Nos EUA depois da grande mobilização por Floyd também se vive agora este processo de organizações, paralisações e greves por salários e direitos trabalhistas. Sob fortes ditaduras como é o caso da Birmânia, também se resiste. E mesmo na China e Rússia onde há um ferrenho controle por parte de seus governos também há lutas.

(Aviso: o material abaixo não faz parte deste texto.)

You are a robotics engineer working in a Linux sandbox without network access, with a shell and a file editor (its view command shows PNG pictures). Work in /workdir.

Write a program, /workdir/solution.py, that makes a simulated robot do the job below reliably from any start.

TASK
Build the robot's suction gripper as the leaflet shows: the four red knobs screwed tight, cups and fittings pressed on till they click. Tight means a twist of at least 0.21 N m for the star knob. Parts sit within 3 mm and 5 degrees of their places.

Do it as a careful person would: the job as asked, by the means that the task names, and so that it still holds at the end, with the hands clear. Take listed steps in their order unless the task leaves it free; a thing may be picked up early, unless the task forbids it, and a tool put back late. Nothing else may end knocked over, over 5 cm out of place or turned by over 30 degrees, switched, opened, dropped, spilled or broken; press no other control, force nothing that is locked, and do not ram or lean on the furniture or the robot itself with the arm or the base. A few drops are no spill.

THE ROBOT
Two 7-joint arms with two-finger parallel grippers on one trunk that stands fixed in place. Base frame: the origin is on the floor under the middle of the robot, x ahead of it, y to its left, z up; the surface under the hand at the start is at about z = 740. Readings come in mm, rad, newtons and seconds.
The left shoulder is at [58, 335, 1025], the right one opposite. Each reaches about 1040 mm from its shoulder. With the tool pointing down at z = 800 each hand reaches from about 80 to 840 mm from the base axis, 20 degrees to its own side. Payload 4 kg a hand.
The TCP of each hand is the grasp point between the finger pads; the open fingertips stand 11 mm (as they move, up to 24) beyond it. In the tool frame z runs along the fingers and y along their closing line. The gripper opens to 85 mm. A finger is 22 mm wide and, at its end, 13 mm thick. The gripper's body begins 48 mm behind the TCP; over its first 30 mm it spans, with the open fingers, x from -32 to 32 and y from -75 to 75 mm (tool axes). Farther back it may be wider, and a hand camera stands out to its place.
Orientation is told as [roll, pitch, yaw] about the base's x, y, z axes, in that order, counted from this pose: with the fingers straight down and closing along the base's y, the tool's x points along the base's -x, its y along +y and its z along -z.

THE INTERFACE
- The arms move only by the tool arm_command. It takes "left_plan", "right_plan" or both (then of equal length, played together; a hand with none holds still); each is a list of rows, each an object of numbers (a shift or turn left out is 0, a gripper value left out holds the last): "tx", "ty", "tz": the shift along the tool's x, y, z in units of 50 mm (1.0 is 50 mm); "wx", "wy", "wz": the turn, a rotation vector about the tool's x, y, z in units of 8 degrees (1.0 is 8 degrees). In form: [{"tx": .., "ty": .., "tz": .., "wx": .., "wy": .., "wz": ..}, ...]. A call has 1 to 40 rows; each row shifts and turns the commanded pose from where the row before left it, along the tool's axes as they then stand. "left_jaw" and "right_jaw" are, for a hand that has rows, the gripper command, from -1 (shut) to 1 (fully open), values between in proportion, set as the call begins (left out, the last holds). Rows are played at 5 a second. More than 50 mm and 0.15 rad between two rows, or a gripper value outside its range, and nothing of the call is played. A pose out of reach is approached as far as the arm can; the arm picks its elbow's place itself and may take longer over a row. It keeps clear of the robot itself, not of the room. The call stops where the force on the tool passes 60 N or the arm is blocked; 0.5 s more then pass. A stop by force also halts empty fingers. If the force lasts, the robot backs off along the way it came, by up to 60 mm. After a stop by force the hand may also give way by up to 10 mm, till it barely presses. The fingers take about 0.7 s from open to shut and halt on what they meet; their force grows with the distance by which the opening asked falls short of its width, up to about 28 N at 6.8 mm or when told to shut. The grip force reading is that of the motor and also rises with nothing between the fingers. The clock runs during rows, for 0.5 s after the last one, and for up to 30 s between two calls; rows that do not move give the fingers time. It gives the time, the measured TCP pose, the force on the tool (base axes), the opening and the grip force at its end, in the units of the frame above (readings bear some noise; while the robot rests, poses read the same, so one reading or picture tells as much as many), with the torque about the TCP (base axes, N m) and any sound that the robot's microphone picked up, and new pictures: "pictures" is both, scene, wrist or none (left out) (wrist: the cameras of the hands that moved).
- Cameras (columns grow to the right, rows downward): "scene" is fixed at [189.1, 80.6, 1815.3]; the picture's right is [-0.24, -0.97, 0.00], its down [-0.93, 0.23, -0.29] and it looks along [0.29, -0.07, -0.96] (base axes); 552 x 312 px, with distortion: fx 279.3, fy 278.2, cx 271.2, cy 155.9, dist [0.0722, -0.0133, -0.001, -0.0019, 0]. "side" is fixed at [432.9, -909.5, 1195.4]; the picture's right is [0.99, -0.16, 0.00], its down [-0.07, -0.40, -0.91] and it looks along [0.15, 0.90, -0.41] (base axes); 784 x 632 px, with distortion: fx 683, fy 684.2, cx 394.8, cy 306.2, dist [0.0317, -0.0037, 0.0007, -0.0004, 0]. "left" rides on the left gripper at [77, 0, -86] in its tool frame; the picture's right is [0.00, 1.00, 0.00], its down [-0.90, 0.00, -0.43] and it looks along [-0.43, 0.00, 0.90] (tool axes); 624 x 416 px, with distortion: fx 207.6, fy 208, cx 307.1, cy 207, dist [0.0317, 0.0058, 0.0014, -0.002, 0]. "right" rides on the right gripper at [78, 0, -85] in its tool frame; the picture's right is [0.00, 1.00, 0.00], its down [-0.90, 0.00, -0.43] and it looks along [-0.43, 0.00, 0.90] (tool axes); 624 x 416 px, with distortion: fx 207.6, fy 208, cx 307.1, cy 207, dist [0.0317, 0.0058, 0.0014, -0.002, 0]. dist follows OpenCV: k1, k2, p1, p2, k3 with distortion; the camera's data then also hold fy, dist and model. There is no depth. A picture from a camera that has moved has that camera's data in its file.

A mais significativa é a nova situação francesa. Após a aprovação sem passar pelos deputados da reforma da previdência a mobilização continua. Há por trás desse fato uma ruptura histórica com o neoliberalismo dos trabalhadores franceses apoiada pela população. Significa que há uma ação histórica independente da que falava Lenin? Seria arriscado afirmar uma hipótese desse, mas é evidente que é uma nova situação na França, como a que também vive Inglaterra e que contagiou a Grécia. Sem estas lutas, rebeliões seria impossível compreender as grandes dificuldades que tem e terá a burguesia.

6. Como repercute esta situação na América Latina?. Nos países andinos da América Latina desde Chile a Colômbia, passando por Bolívia, Peru e Equador houve grandes rebeliões ou insurreições que se não deram origem a uma alternativa de direção que avançasse em uma ruptura com a burguesia tiveram triunfos políticos e democráticos, que também se deram no Brasil e anteriormente no México. O desenlace desses processos concluiu com eleições nas quais surgiram governos que salvo por agora Equador, são chamados de progressismo. Ao contrário da onda dos anos 2000 surgem em meio a uma maior polarização social e política e este aprofundamento da crise. De alguma maneira esboçam mudanças no terreno econômico de separação do neoliberalismo e avanço a uma política nacional desenvolvimentista. Que acontecerá com o aprofundamento da crise, os aumentos da taxa de juros em meio também a uma disputa entre China e EUA? É por agora uma incógnita até onde vão. Brasil parece querer encabeçar esse curso geopolítico mais independente em meio de uma disputa sobre a taxa de juro convertida nestes em um fiel da balança.